I once ate in a revolving restaurant in Minneapolis but only because it was midwinter, too frigid to venture out, and the spinning eatery was atop the hotel I was staying in. Anyway, I alighted from the lift and stood gawping, awed, as empty tables and rigid napery sped along a horizon snaggle-toothed with high-rises and swollen over by snow clouds. Once seated, I could observe the rather skilled footwork required by the waiters as they moved from orbiting table to focal servery and back, incorporating the revolution into their parabolic course calculations. I put it to mine that the restaurant was really, um, going a bit fast; and he said that the management sped it up from time to time to keep everyone on their toes.
I suspect this was apocryphal but one thing was true: despite the subdued lighting, the inoffensive dark-leather banquettes, the plain white tablecloths and the bland cuisine (when in doubt about anything in the Midwest, order steak), I felt utterly nauseous.

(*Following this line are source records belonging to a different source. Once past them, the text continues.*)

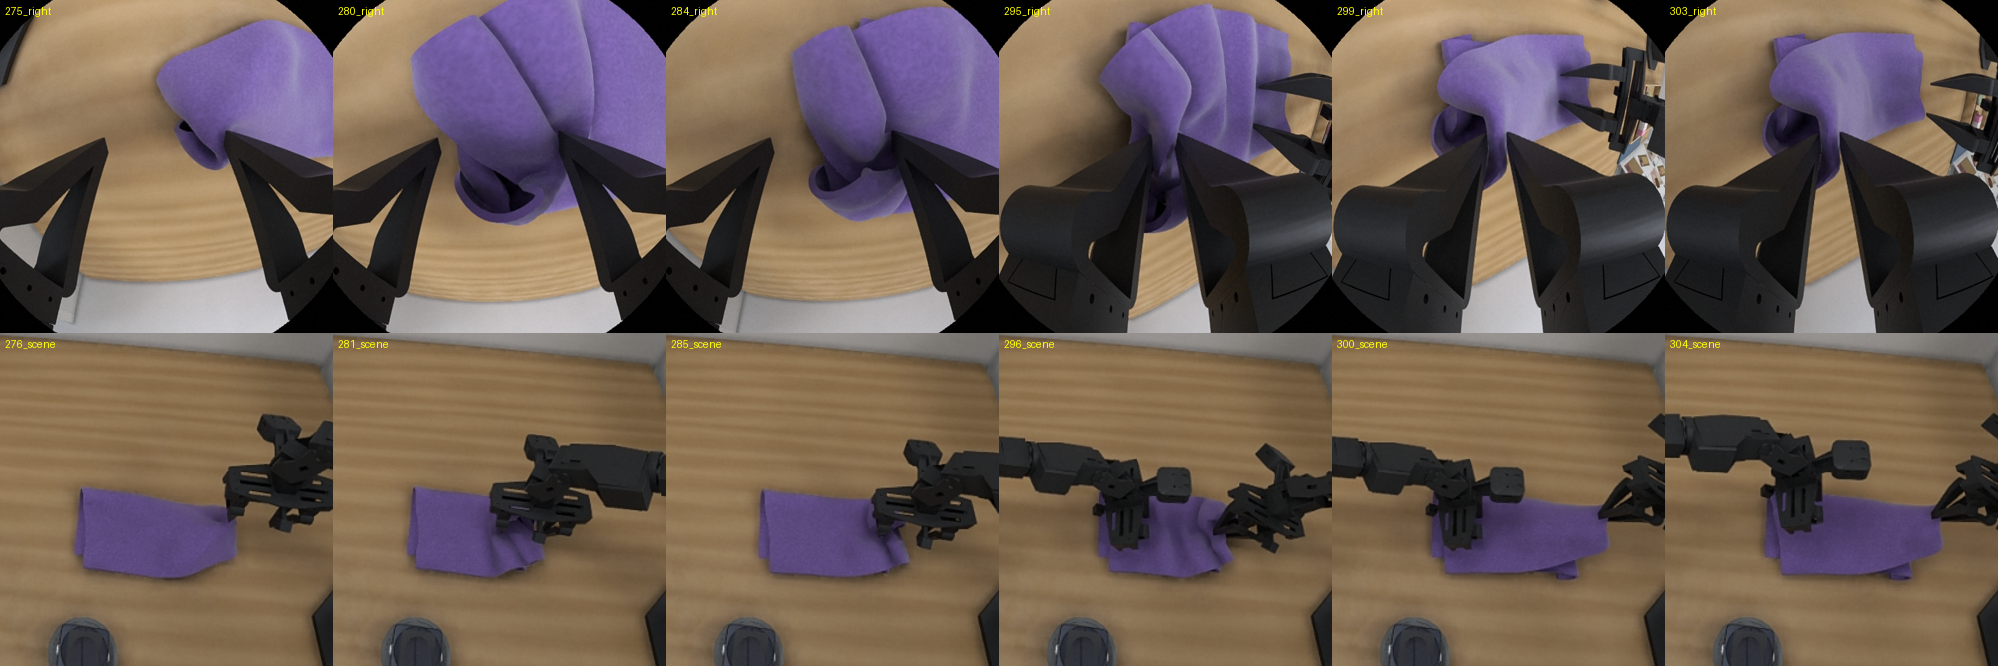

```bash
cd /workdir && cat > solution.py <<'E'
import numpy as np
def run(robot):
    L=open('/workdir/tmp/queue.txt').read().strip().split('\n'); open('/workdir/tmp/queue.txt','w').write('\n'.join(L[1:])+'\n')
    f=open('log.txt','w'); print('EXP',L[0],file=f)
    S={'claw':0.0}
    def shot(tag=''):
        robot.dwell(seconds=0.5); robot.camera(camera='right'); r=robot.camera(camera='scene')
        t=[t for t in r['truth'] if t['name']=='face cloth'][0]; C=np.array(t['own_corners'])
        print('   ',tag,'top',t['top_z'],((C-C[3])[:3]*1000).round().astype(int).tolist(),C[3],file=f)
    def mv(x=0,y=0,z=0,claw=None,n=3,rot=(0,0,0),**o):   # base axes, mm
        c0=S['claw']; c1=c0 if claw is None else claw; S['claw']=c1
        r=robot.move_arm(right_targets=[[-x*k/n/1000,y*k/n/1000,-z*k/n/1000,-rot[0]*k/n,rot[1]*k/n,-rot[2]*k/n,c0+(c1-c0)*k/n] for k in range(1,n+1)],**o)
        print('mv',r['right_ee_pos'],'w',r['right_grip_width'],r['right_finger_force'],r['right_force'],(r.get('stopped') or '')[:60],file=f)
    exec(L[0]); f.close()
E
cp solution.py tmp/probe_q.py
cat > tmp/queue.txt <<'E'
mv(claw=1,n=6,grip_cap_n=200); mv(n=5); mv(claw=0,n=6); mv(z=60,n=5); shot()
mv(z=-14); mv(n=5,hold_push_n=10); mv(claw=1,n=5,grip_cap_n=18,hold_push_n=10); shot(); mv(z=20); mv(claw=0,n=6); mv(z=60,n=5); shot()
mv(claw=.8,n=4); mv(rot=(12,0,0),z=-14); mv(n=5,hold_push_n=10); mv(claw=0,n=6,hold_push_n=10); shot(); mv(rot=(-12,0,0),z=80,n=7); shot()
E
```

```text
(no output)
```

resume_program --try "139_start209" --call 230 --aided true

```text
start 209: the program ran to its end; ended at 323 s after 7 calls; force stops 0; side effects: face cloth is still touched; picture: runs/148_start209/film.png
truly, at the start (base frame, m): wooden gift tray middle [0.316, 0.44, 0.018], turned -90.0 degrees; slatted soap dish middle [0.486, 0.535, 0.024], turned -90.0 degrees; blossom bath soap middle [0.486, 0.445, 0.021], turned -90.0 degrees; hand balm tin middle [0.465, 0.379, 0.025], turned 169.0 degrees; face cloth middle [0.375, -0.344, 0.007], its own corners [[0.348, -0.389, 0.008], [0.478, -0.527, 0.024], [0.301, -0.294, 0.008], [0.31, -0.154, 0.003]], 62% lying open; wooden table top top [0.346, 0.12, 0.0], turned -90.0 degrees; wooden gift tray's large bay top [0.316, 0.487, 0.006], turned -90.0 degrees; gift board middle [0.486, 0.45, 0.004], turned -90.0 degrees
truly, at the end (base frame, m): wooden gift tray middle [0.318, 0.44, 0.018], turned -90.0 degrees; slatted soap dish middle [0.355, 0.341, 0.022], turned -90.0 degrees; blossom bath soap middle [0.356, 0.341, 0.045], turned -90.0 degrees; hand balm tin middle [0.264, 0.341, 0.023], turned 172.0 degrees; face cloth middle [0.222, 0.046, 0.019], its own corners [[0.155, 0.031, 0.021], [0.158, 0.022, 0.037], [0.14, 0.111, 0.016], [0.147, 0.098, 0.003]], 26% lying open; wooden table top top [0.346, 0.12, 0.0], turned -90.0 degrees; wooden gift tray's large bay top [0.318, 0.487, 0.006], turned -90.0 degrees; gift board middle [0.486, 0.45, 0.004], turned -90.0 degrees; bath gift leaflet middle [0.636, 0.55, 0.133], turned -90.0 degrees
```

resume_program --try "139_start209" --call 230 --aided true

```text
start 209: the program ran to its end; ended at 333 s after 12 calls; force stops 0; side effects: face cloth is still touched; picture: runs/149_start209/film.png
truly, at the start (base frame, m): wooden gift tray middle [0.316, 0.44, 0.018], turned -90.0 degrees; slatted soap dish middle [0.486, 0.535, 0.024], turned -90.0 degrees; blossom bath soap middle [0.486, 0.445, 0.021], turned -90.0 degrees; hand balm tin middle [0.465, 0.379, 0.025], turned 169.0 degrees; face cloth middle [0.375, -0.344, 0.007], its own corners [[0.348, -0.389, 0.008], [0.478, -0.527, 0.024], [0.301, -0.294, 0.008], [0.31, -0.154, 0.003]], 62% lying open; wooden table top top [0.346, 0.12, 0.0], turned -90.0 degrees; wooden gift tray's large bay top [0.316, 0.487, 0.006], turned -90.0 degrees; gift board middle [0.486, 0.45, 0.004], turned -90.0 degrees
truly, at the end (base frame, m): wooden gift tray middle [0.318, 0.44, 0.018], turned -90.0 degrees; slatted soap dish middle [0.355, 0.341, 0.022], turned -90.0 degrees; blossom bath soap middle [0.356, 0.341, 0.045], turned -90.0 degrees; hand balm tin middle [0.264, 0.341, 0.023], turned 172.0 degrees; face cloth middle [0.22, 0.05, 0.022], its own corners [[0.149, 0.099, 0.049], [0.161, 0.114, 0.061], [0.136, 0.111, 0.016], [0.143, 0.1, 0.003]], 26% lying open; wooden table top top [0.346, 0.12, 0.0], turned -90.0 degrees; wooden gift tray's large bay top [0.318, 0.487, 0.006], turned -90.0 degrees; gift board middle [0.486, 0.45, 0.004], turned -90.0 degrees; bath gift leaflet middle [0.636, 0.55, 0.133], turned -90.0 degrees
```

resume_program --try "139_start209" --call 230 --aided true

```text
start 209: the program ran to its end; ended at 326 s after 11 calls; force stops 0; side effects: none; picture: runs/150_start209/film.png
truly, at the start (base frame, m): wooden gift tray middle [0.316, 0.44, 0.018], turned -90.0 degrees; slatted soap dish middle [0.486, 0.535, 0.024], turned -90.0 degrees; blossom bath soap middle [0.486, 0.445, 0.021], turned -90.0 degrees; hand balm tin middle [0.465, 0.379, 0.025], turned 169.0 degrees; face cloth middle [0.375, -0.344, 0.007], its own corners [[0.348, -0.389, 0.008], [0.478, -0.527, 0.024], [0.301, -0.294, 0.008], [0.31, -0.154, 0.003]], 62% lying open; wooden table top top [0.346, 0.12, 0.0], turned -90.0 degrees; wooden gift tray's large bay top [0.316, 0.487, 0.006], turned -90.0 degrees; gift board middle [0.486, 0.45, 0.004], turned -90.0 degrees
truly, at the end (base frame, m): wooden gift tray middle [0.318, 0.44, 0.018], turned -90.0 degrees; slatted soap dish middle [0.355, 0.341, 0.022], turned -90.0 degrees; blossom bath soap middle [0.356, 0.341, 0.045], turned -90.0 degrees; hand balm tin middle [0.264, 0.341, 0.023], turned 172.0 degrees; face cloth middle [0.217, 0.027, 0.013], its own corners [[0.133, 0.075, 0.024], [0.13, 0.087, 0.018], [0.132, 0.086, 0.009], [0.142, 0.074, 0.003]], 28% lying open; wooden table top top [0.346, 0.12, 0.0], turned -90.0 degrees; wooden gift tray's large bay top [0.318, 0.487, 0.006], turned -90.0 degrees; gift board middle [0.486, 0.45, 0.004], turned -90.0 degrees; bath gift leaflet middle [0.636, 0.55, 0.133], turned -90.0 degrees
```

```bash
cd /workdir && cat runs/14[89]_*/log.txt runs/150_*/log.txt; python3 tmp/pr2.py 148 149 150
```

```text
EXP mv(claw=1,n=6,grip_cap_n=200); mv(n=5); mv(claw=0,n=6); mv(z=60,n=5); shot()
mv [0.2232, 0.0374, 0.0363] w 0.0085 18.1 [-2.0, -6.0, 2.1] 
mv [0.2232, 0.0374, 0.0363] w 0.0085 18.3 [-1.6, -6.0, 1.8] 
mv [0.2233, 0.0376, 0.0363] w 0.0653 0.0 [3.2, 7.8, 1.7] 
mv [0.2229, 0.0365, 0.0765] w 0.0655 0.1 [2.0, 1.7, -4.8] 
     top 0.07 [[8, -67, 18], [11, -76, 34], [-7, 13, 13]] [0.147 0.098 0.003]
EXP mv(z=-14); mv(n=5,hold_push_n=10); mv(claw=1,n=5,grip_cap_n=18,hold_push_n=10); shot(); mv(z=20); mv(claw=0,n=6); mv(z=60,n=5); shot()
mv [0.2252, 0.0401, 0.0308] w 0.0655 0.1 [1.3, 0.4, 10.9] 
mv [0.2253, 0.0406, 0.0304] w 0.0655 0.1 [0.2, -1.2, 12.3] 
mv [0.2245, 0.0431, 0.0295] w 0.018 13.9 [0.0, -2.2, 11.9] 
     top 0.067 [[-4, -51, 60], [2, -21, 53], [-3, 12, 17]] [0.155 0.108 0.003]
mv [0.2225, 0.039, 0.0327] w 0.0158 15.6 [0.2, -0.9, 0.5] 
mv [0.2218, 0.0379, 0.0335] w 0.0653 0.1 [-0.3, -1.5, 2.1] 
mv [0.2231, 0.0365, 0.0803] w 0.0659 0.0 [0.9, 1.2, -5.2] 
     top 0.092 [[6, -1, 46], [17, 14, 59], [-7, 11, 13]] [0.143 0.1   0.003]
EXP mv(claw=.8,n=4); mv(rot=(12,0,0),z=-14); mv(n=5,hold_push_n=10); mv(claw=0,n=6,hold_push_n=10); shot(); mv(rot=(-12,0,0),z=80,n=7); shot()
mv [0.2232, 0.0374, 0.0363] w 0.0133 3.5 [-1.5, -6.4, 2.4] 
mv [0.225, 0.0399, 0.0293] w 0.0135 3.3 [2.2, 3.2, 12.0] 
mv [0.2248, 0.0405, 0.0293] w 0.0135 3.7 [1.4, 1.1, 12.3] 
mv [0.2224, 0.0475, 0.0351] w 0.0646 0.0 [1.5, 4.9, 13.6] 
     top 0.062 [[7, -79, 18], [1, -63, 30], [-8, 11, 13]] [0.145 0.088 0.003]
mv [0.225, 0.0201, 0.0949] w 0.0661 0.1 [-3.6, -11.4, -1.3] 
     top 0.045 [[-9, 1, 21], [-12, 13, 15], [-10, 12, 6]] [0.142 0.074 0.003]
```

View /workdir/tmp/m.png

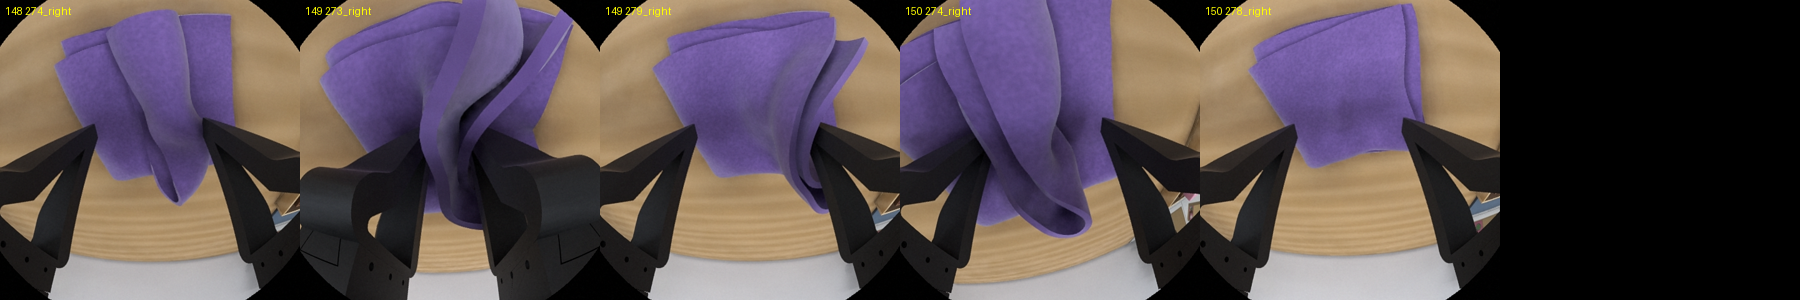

I tried fixing my eyes on the horizon, or looking only at my immediate surroundings, or following the lolloping waiters with my sluggish gaze – but it made no difference. Man, I concluded, has not evolved to digest in a giant orrery; and so I resolved never to eat in a revolving restaurant again.
Not only that, I began to look upon the Provisional IRA in a rather more kindly light. True, its members were murdering, terroristic bastards but at least they’d bombed the Top of the Tower, London’s only revolving restaurant, which occupied the 34th floor of the then Post Office Tower between 1966 and 1980. It seemed a curious target choice. At the time (1971), people wondered if the Provos were making some sort of anti- heliocentric statement but I think their ASU (active service unit) ate there and had a bad experience. Nowadays they’d probably just leave a snarky review on TripAdvisor.
Still, resolutions, like ceasefires, are made to be broken, which was why, on a chilly, smoggy day in January this year, in Jaipur, Rajasthan, northern India, I found myself dismounting from Ricky’s tuk-tuk, breasting the Heraclitan flux of the traffic on MI (Mirza Ismail) Road and entering the Om Tower, which has a revolving restaurant atop its lofty 14 storeys. True, I’d resolved never to become a human rotisserie again but a revolving restaurant in a provincial Indian city? This wasn’t a case of a “real meal”, more one of a “really meal”. As in: “Did you really eat in a revolving restaurant in Jaipur?” To which the only possible reply is: “Well, yes, I did, and it was right tasty.”
That goes for both the food and the decor, because although to someone of my generation the concept of a revolving restaurant still seems utterly modern, the truth is that in their relentless go-round, these gustatory equivalents of the DeLorean DMC-12 simply convey us back to a future imagined in about 1971. From the exterior, the Om Tower even looked like the Post Office Tower – a concrete yoghurt pot on top of a concrete milk carton. Once inside, I thrilled to the expanses of wood-veneer-effect MDF, the dusty-leaved rubber plants, the mercurial mirroring, the greasy pile carpets and the halting progress of the lift as it oozed up to the 14th storey. Time, as any post-Einsteinian knows, is a relative concept, so when I was seated at the window, looking out over exhaust-shrouded domes and minarets towards the nearby park-your-ox-and-ride stop, I had the curious sensation of straddling several decades at once.
It was a sensation that only increased in intensity when the smiling waiter, executing some nifty dance steps, brought me my Revolving Special Thali, which was a snip at 540 rupees. It helped, I suppose, that the thali is a circular, flat-bottomed aluminium dish that put me in mind of Terry Pratchett’s Discworld, because although there was no sign of the elephants and the turtle underpinning that fabulist’s cosmology, the conjunction of all these revolving circular bodies implied a syzygy.
Moreover, although I could see little of Jaipur through the smog, I knew that somewhere down there was the Jantar Mantar, the bizarre celestial observatory built by the Rajput king Sawai Jai Singh in the early 18th century. As I tipped out the little aluminium pots – or katori – and filled the thali with a sludge of dhal, rice, curds and vegetable curries, it occurred to me that were I sufficiently attentive I might be able to make some interesting observations using this foodie instrumentation. After all, the instruments at the Jantar Mantar are huge, solid structures of marble, stone and bronze, which are still used to calculate auspicious ceremonial times. Surely I could pull off something similar with my lunch crockery? Especially considering that I, unlike Sawai Jai Singh (and possibly the IRA), have no conceptual problem with the idea that the planets revolve around the sun.
Such speculations entertained me as, like some interstellar traveller in a Christopher Nolan film, I described an arc through space-time that took me, oscillating, between Jaipur and London, 1971 and 2015. My speculations were so absorbing that I forgot I was eating in a revolving restaurant until the bill came. I paid up, tottered across the greasy-carpeted empyrean, felt suddenly nauseous, found the gents and vomited copiously. The moral is: you can put the boy in a revolving restaurant but you can’t keep a good meal down. Or something like that.